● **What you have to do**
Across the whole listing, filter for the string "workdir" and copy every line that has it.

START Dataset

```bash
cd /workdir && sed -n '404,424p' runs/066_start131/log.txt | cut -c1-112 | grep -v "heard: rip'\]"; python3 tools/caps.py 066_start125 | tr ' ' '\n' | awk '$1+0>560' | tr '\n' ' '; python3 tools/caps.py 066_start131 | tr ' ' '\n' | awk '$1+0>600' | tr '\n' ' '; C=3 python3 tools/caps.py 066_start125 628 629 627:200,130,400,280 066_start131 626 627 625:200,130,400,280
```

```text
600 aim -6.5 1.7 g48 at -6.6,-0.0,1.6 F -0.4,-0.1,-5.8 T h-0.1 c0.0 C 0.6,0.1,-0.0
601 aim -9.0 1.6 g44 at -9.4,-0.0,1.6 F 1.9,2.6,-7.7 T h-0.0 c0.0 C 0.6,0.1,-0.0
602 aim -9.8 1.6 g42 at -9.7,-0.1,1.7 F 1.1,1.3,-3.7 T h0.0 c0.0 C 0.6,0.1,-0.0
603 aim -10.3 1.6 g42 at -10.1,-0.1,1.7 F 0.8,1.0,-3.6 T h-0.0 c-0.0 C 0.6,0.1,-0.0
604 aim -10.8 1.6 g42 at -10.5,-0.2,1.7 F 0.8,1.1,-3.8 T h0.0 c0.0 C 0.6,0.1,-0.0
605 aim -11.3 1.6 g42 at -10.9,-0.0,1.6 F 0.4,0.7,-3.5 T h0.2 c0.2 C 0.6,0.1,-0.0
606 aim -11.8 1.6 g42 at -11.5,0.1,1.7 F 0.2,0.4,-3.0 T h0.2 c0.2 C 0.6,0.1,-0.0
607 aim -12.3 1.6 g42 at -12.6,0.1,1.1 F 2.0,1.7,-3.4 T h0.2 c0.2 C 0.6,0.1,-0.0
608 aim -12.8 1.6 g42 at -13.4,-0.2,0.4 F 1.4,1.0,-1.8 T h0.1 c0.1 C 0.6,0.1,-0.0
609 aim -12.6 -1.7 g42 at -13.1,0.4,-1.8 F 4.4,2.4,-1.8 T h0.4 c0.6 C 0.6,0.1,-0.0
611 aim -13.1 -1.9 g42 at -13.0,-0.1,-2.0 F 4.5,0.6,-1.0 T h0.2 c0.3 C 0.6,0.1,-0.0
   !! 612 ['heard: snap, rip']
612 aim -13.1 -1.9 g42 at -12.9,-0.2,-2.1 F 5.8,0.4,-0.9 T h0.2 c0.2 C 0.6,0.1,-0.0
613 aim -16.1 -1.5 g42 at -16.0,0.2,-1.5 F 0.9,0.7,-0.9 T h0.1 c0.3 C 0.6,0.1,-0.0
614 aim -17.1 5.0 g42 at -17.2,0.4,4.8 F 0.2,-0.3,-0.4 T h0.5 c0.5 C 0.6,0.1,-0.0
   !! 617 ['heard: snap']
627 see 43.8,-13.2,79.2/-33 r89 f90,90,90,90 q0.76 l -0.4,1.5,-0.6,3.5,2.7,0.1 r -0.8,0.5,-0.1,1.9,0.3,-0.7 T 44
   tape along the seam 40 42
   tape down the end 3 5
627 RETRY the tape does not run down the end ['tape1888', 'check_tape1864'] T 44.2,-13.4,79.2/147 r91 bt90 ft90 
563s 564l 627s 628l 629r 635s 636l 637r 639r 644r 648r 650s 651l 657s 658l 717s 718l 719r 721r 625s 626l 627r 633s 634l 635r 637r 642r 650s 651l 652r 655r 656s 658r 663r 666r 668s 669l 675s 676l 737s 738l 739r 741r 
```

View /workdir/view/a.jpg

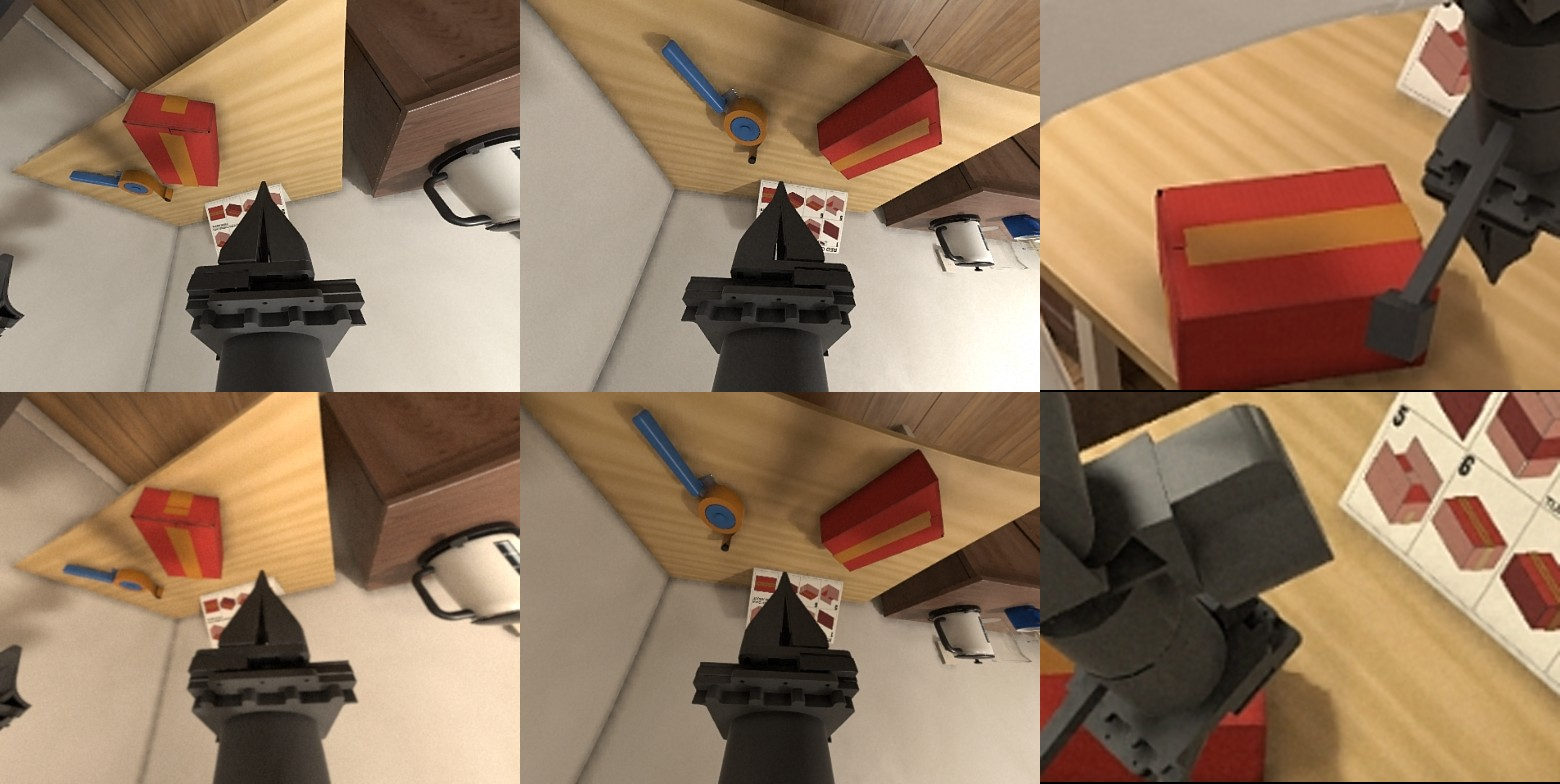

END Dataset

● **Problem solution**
cd /workdir && sed -n '404,424p' runs/066_start131/log.txt | cut -c1-112 | grep -v "heard: rip'\]"; python3 tools/caps.py 066_start125 | tr ' ' '\n' | awk '$1+0>560' | tr '\n' ' '; python3 tools/caps.py 066_start131 | tr ' ' '\n' | awk '$1+0>600' | tr '\n' ' '; C=3 python3 tools/caps.py 066_start125 628 629 627:200,130,400,280 066_start131 626 627 625:200,130,400,280
View /workdir/view/a.jpg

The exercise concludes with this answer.